Abstracts

Rationale: Despite recent advances in pharmacological and surgical treatments, approximately 20-25% of epilepsy patients remain refractory. There are more than 7 new anti-epileptic drugs (AEDs) currently under clinical trials for patients with refractory epilepsy. These trials provide patients with the opportunity to try the newest pharmacological treatments. We reviewed refractory patients in clinical trials to evaluate if vagal nerve stimulation (VNS) has a significant impact on seizure prognosis while participating in clinical trials. Methods: We retrospectively reviewed epilepsy patients who previously participated in phase II and III clinical trials at the Barrow Neurological Institute from 2003 to 2008. Source documents were reviewed in order to obtain information regarding sex, age, age of seizure onset, number of previously failed AEDs, the use of VNS, and seizure frequencies during baseline, blinded, and open-label phases.
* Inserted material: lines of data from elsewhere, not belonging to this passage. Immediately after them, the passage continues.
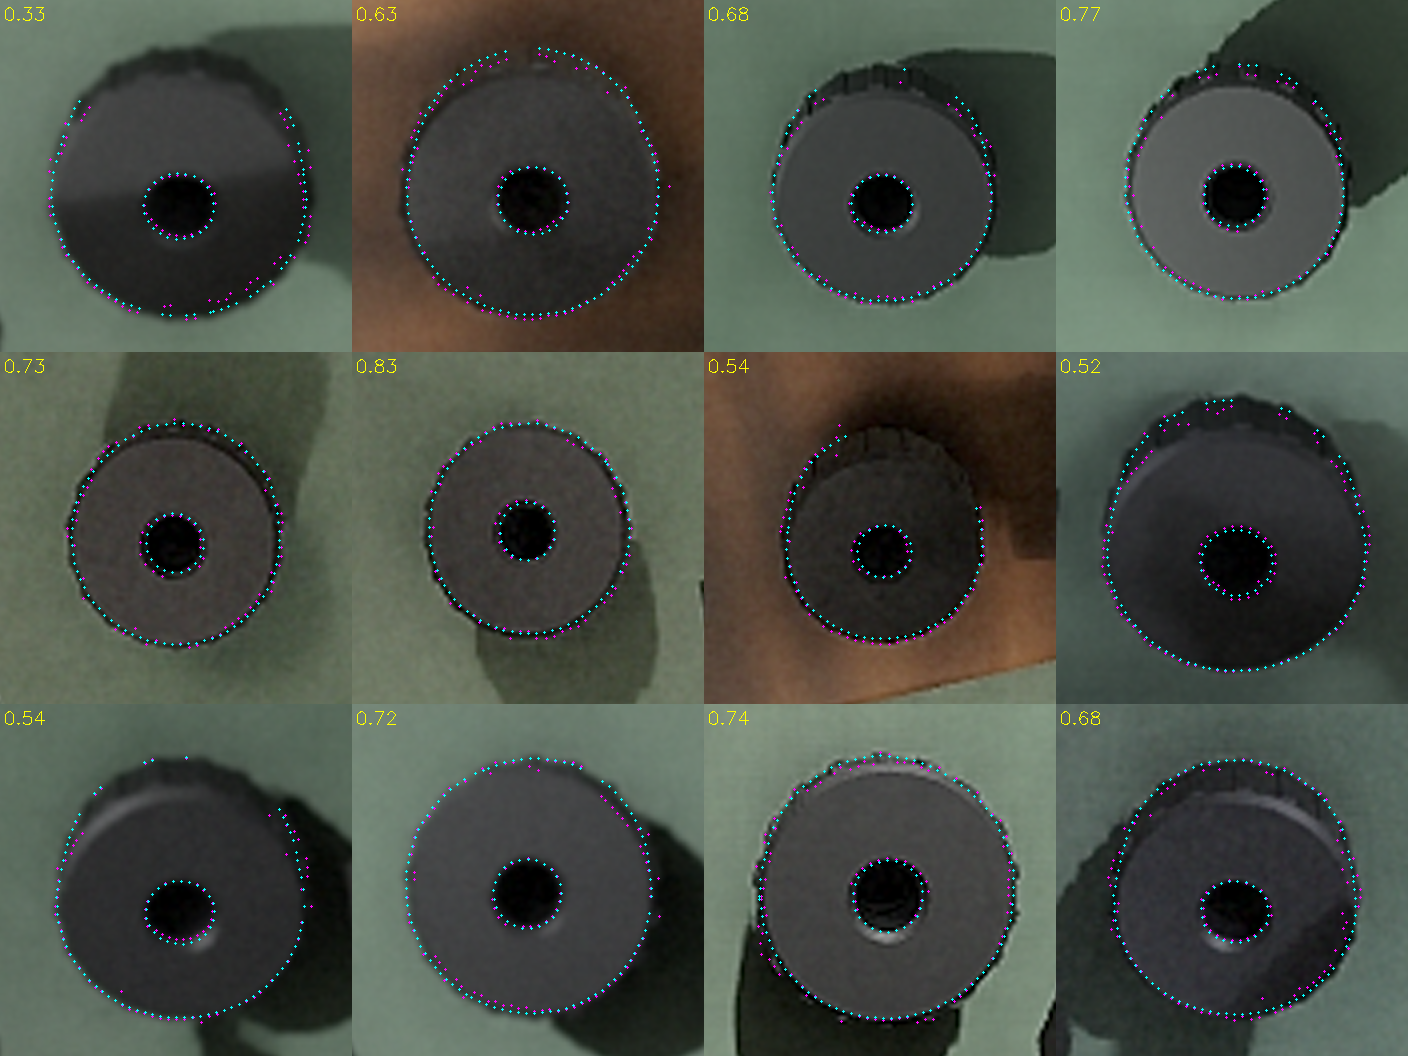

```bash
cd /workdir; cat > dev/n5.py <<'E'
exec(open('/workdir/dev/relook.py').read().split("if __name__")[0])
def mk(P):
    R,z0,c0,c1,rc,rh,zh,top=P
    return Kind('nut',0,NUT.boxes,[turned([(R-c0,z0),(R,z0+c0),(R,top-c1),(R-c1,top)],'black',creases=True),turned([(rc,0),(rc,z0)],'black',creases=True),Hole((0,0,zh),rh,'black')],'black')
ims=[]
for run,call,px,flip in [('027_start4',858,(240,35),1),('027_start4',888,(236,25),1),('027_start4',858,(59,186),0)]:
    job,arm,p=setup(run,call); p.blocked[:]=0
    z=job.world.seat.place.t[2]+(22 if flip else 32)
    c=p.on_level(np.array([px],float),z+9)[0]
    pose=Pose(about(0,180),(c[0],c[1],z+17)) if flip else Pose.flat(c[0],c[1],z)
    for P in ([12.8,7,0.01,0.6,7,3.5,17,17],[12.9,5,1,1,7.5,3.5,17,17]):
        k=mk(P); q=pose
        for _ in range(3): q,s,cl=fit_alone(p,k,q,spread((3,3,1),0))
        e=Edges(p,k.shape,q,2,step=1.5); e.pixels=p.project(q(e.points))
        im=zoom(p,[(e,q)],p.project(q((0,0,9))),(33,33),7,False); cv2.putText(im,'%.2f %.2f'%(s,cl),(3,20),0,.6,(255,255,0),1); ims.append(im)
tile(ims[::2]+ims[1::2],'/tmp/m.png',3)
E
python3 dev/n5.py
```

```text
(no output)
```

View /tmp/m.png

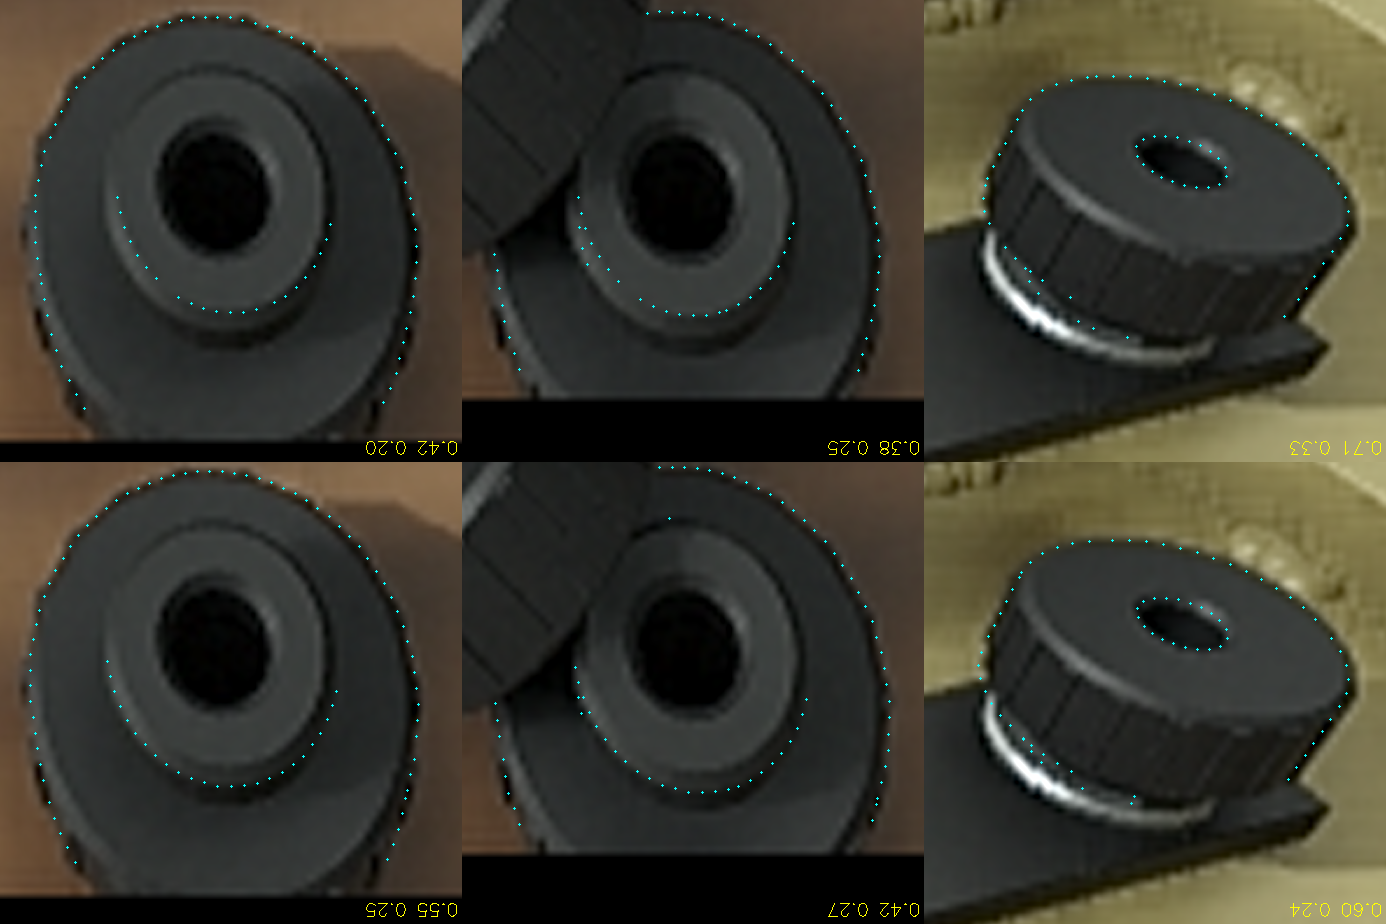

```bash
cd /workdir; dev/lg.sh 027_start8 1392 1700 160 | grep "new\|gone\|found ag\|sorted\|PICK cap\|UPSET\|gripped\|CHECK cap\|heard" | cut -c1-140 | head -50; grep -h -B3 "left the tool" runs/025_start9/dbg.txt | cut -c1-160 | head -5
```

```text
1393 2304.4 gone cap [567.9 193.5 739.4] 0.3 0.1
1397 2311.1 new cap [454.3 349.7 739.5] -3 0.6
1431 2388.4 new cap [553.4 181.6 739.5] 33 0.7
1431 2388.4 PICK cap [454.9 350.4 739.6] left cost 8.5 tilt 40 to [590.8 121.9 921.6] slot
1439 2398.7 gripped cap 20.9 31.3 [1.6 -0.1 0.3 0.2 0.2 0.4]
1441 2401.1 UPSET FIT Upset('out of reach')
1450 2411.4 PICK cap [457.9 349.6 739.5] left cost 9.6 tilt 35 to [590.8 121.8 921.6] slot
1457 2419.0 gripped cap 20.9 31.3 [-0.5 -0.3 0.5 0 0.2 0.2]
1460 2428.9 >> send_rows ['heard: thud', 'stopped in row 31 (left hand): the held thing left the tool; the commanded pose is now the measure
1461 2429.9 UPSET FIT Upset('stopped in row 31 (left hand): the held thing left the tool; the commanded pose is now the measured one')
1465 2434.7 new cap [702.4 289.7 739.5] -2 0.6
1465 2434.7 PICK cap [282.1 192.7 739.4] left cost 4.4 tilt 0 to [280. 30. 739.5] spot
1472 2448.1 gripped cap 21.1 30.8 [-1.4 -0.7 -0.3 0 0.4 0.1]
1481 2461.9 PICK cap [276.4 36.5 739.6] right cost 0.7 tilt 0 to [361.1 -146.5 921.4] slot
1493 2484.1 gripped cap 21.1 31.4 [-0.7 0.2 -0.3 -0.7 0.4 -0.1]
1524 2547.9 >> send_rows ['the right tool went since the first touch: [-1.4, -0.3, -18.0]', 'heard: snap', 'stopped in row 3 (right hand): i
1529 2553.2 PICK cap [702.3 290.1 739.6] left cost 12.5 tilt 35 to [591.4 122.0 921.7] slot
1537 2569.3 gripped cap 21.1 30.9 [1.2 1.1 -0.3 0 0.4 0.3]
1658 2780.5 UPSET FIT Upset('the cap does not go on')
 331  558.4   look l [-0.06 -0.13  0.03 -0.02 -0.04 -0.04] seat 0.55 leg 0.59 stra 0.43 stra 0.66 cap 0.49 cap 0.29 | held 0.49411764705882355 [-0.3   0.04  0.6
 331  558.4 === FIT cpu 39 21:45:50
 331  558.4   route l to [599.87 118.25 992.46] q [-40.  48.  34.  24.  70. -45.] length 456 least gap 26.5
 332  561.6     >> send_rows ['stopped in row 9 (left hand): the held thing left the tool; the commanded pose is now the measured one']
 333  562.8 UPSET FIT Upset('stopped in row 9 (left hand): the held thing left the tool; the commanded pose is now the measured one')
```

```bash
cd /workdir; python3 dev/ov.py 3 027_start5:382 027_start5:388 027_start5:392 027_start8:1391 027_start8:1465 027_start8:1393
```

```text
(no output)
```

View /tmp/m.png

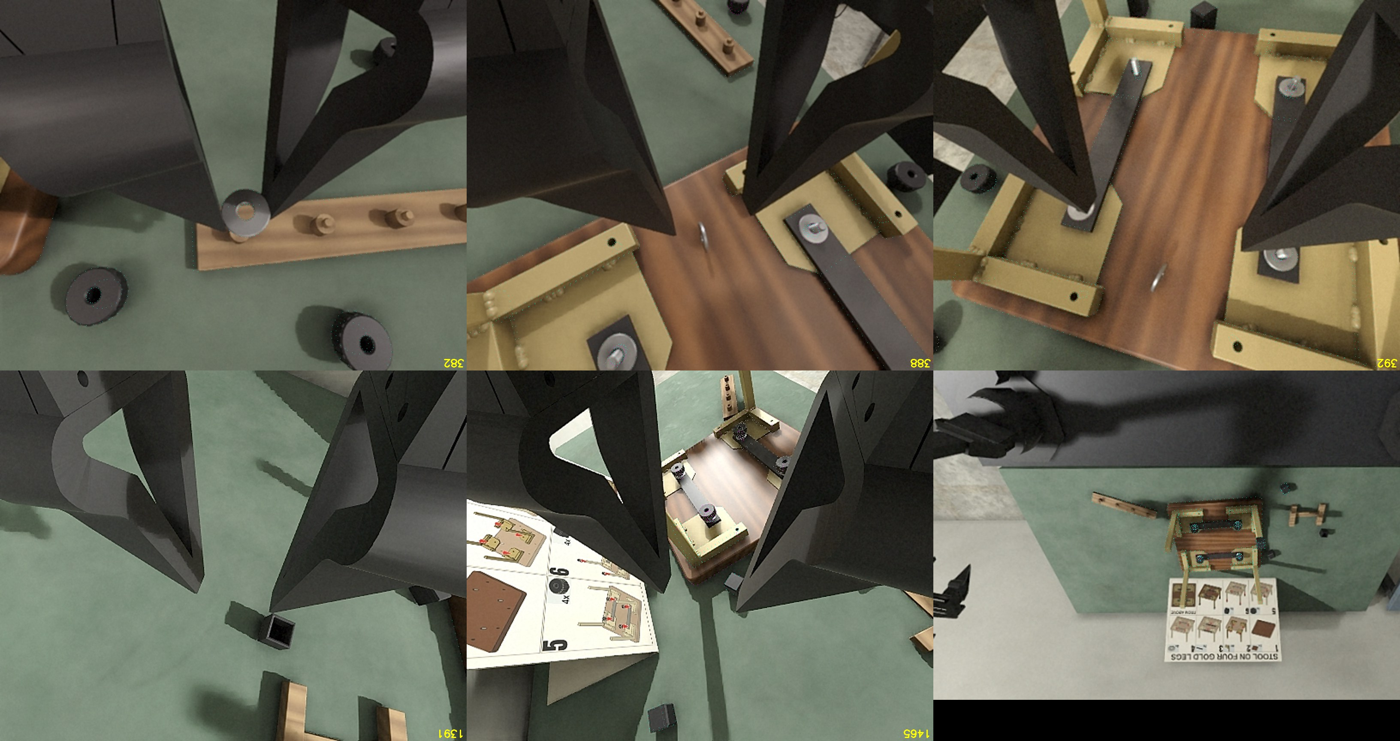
Patients were divided into two groups: those with active VNS (VNS group), and those without (non-VNS group). Results: There were seven clinical trials with a total of 32 participants. Fifty nine percent were male and the median age was 39 years (ranged from 21 to 66 years). Thirty one percent received VNS prior to their enrollment and continued VNS without setting changes. The mean age of seizure onset for the VNS group was 7.2 years, compared to 13.5 years in non-VNS group. Before entering a clinical trial, the median number of previously failed AEDs for VNS group was 8 (4 to 11), while non-VNS group failed 6 (2 to 13). During baseline, VNS group experienced a mean of 64.6 seizures per month in comparison to non-VNS group, 29.9 seizures. For VNS group, the mean seizure reduction was 53.6% in blinded-phase and 38.2% in open-label phase. For non-VNS group, the mean seizure reduction was 23.4% in blinded-phase and 37.5% in open-label phase. When comparing VNS and non-VNS mean seizure reduction during both the blinded and open-label phases, no statistical differences were observed (p=0.28 and p=0.13, respectively). Conclusions: Patients with VNS tend to have more frequent seizures when they enter clinical trials. However, presence of VNS did not significantly alter the response to trial medications although there was a trend favoring patients with VNS in mean seizure reduction. Although a larger study is needed, the presence of VNS should be considered in the analysis of future clinical trials.